Annihilation follows a quintet of scientists into a mysterious zone, call the “The Shimmer,” on an expedition to try to figure out what The Shimmer is and why every team that has gone in ahead of them has vanished. We know The Shimmer originated extra-terrestrially, because the film begins by showing an object come to earth from outer space and strike a lighthouse. But that’s all we know. Everything else is mystery.
The expedition is joined at the last minute by a biologist, Lena (Natalie Portman, brittle) whose husband (Oscar Isaac, disoriented and then comatose) is the only person to have returned from The Shimmer. She discerns, somehow, that he went into The Shimmer because he figured out that she was cheating on him with one of her university colleagues, so she goes into The Shimmer out of a sense of guilt-ridden obligation to save him from the terror she sent him to, probably. Annihilation is loathe to explain much of anything about anyone. Mystery, for the sake of it, frustratingly, shrouds the characters as well. And there are mutated crocodiles and profane bears.
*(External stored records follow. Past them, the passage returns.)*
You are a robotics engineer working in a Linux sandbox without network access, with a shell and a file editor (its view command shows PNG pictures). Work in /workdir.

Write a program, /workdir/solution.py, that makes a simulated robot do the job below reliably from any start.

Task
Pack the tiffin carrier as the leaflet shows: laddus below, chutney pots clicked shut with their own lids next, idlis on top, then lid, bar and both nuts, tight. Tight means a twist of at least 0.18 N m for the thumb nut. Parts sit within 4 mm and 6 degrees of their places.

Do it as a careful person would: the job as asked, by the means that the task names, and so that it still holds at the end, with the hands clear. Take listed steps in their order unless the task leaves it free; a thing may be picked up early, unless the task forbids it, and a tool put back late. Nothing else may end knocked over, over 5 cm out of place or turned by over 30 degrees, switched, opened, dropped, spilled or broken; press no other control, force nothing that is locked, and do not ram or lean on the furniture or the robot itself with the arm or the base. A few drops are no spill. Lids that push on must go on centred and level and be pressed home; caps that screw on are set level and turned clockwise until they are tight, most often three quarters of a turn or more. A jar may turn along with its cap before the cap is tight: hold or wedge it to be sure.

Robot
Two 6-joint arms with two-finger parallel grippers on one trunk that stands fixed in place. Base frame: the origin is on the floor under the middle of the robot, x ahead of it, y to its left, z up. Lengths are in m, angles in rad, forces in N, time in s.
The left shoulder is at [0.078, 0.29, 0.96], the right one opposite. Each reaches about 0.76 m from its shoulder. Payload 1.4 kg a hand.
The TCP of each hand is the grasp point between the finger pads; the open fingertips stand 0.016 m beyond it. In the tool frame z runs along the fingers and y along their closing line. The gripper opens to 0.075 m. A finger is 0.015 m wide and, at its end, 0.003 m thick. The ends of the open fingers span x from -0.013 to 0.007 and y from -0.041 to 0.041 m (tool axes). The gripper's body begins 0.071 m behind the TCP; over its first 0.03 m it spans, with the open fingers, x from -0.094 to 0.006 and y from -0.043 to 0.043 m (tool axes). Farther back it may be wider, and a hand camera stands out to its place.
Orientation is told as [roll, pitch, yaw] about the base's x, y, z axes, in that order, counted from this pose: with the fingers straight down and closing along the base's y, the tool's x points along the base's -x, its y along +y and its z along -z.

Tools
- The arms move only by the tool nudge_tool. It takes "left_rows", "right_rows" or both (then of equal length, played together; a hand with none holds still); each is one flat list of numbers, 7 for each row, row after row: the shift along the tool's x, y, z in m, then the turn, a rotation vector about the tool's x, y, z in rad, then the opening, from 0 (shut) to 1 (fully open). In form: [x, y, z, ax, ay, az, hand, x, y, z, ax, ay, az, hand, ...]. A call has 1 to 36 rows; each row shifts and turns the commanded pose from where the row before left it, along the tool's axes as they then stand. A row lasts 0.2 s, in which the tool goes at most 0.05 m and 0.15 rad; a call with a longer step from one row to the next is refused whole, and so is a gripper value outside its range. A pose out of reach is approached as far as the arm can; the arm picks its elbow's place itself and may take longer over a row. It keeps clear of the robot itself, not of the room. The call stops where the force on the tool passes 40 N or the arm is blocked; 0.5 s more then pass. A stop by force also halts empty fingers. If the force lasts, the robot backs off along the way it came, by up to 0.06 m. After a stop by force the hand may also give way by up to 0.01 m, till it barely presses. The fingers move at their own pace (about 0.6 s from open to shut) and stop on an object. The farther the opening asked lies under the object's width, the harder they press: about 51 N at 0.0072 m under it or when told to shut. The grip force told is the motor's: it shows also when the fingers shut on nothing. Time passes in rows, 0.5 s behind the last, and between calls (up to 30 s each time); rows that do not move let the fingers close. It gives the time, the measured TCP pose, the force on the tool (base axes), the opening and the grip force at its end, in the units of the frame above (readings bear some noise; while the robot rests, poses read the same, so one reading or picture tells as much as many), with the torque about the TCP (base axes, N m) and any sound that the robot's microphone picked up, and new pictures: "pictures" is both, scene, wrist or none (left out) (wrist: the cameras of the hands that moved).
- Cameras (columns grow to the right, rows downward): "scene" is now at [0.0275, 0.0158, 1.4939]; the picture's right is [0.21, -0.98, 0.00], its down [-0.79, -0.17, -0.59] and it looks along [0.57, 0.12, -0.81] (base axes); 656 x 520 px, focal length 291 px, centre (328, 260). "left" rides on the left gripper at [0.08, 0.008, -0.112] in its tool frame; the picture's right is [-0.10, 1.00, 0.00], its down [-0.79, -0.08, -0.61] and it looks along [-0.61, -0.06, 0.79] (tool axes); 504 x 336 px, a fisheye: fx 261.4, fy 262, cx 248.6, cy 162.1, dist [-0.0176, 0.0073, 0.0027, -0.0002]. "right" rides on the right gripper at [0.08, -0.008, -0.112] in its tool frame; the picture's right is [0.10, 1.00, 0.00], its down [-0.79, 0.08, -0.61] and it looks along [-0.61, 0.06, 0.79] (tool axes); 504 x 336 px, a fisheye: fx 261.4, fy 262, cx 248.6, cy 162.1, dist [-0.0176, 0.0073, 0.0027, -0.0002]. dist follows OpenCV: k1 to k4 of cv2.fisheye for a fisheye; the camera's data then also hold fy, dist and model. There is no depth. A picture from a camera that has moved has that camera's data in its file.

Annihilation isn’t very forthcoming, and your enjoyment of it will likely depend on how comfortable you are with its curious combination of dreadful aura and jump scares.
There is an interesting metaphor in the mix here though. The Shimmer changes life that enters it at a cellular level, so once you’ve been exposed to it, you are altered by it. It becomes part of you, and you become part of it. It’s kind of fun to watch other characters’ characteristics become part of other characters. Sadly, this is relegated to physical characteristics in the movie. Personality-sharing seems like a much more verdant field to me. And even the physical characteristics are superficial. My dream of a world full of people with eyes like Tessa Thompson’s remains unrealized.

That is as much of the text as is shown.